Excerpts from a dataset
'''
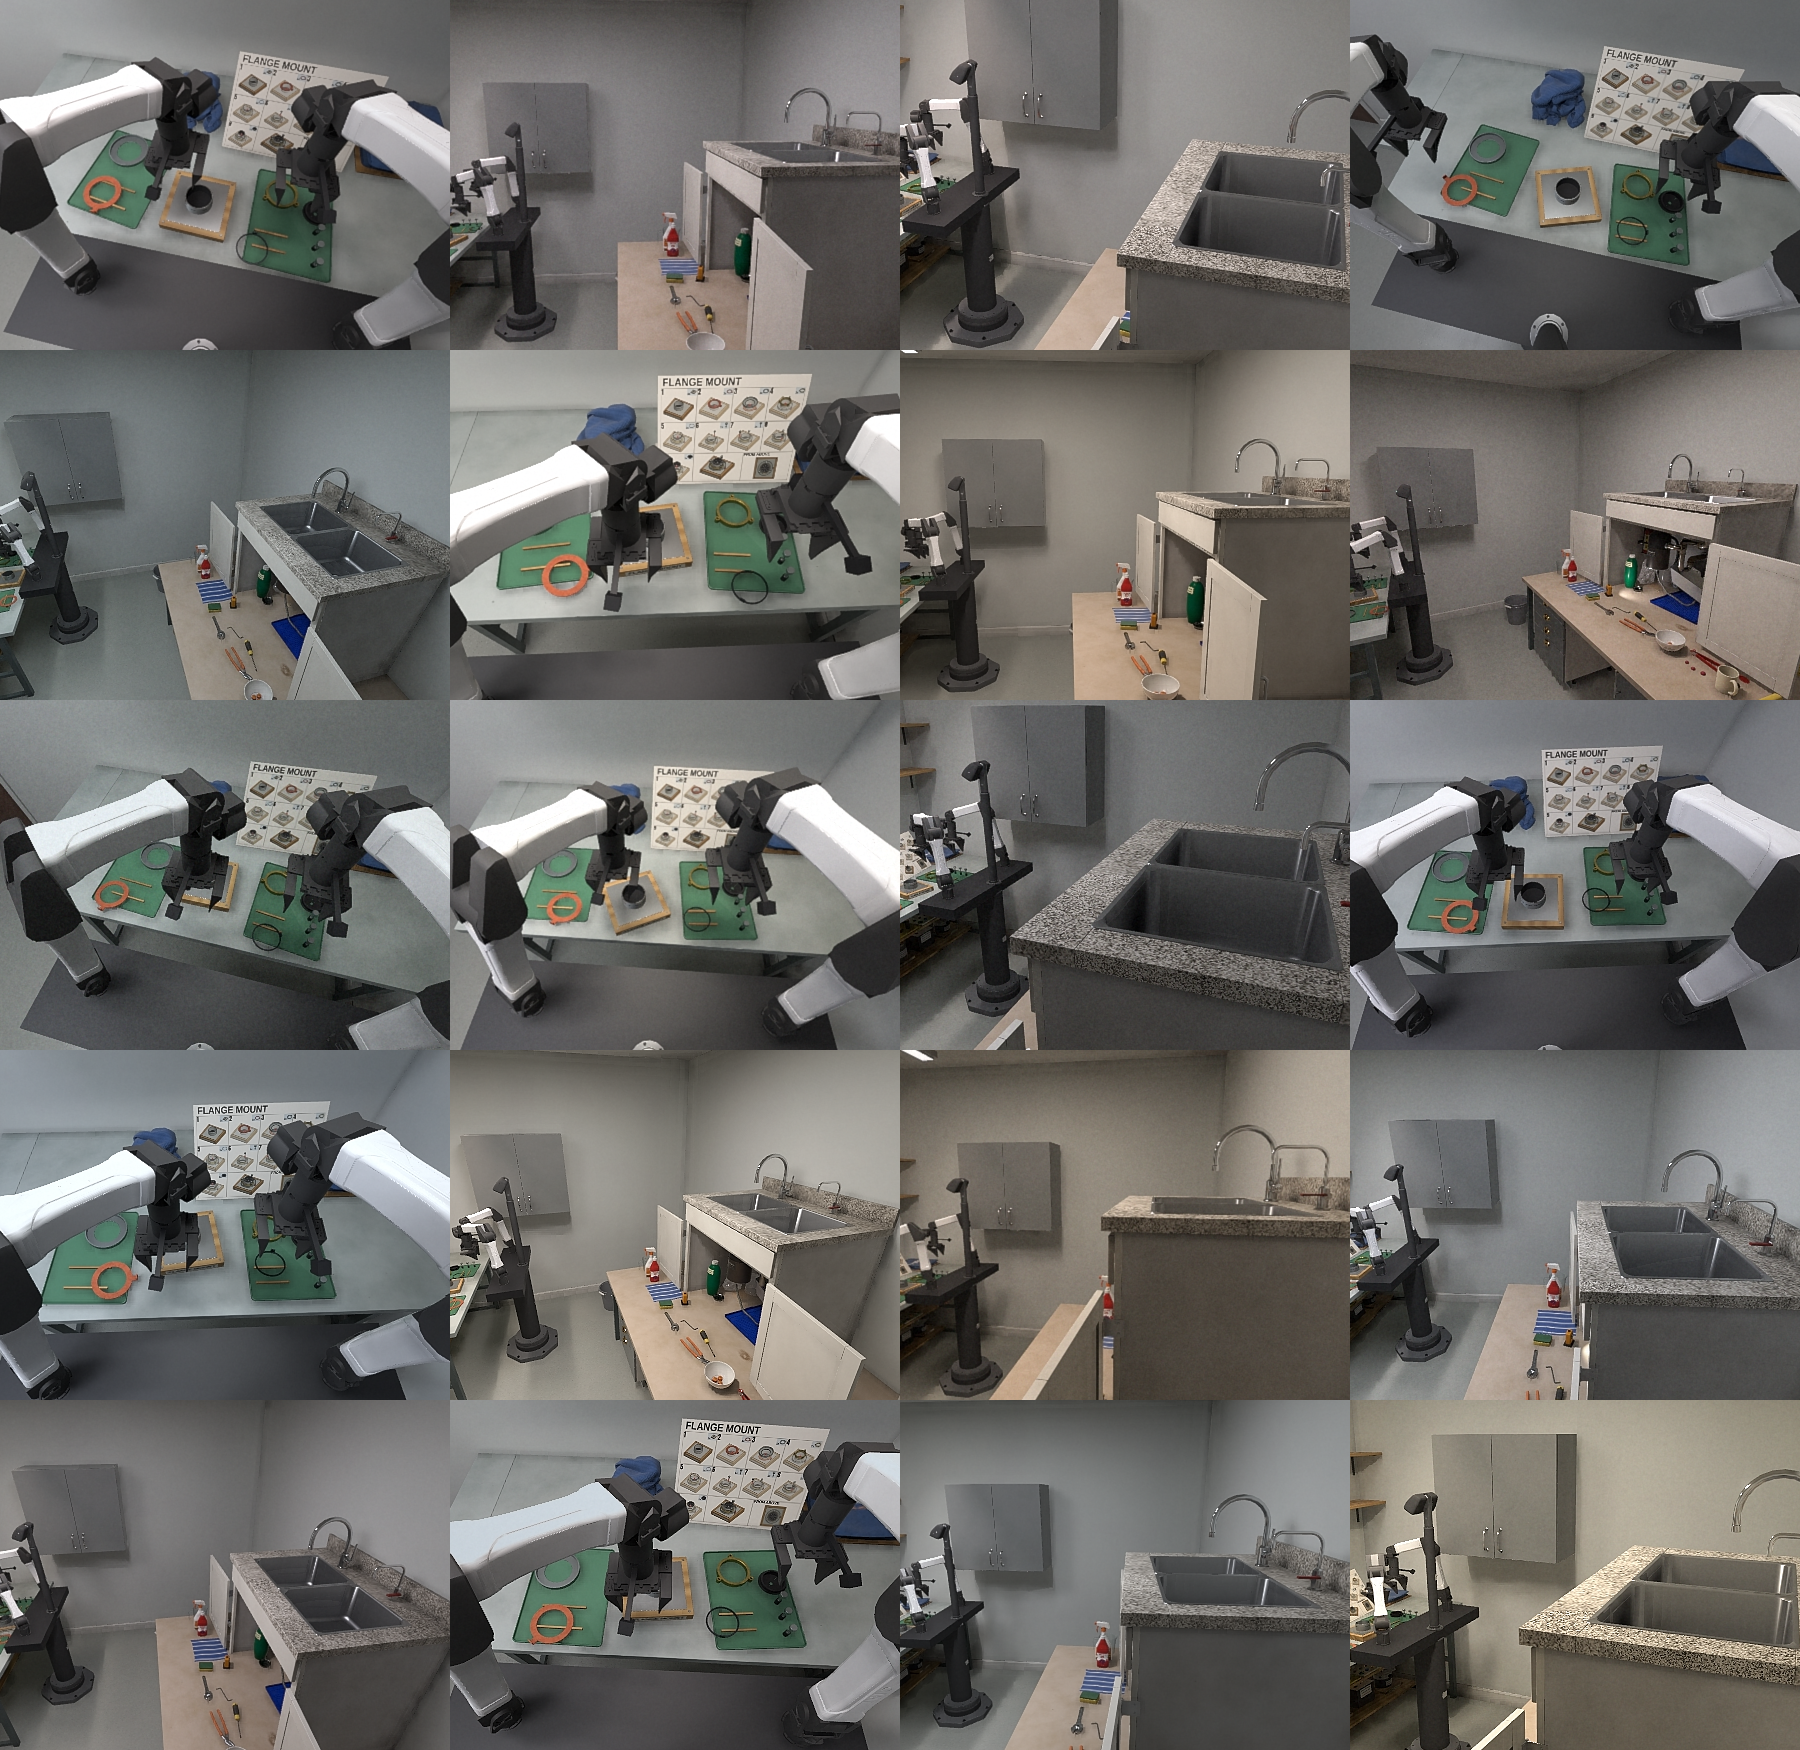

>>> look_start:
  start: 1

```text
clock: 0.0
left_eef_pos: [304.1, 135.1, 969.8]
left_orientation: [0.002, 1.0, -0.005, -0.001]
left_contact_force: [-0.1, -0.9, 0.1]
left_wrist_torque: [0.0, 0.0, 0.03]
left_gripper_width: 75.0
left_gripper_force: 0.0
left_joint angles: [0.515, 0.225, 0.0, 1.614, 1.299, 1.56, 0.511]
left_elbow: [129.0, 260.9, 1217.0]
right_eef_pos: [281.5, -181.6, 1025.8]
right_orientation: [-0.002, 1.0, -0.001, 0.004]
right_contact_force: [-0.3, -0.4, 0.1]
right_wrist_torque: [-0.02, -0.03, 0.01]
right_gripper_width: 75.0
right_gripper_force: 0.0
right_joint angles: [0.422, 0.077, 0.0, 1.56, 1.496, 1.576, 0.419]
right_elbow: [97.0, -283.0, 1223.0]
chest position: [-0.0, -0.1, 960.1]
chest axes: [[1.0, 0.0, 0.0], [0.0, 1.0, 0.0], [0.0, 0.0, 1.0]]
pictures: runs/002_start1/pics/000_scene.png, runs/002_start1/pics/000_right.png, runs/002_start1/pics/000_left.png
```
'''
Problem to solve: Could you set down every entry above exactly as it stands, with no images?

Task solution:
>>> look_start:
  start: 1

```text
clock: 0.0
left_eef_pos: [304.1, 135.1, 969.8]
left_orientation: [0.002, 1.0, -0.005, -0.001]
left_contact_force: [-0.1, -0.9, 0.1]
left_wrist_torque: [0.0, 0.0, 0.03]
left_gripper_width: 75.0
left_gripper_force: 0.0
left_joint angles: [0.515, 0.225, 0.0, 1.614, 1.299, 1.56, 0.511]
left_elbow: [129.0, 260.9, 1217.0]
right_eef_pos: [281.5, -181.6, 1025.8]
right_orientation: [-0.002, 1.0, -0.001, 0.004]
right_contact_force: [-0.3, -0.4, 0.1]
right_wrist_torque: [-0.02, -0.03, 0.01]
right_gripper_width: 75.0
right_gripper_force: 0.0
right_joint angles: [0.422, 0.077, 0.0, 1.56, 1.496, 1.576, 0.419]
right_elbow: [97.0, -283.0, 1223.0]
chest position: [-0.0, -0.1, 960.1]
chest axes: [[1.0, 0.0, 0.0], [0.0, 1.0, 0.0], [0.0, 0.0, 1.0]]
pictures: runs/002_start1/pics/000_scene.png, runs/002_start1/pics/000_right.png, runs/002_start1/pics/000_left.png
```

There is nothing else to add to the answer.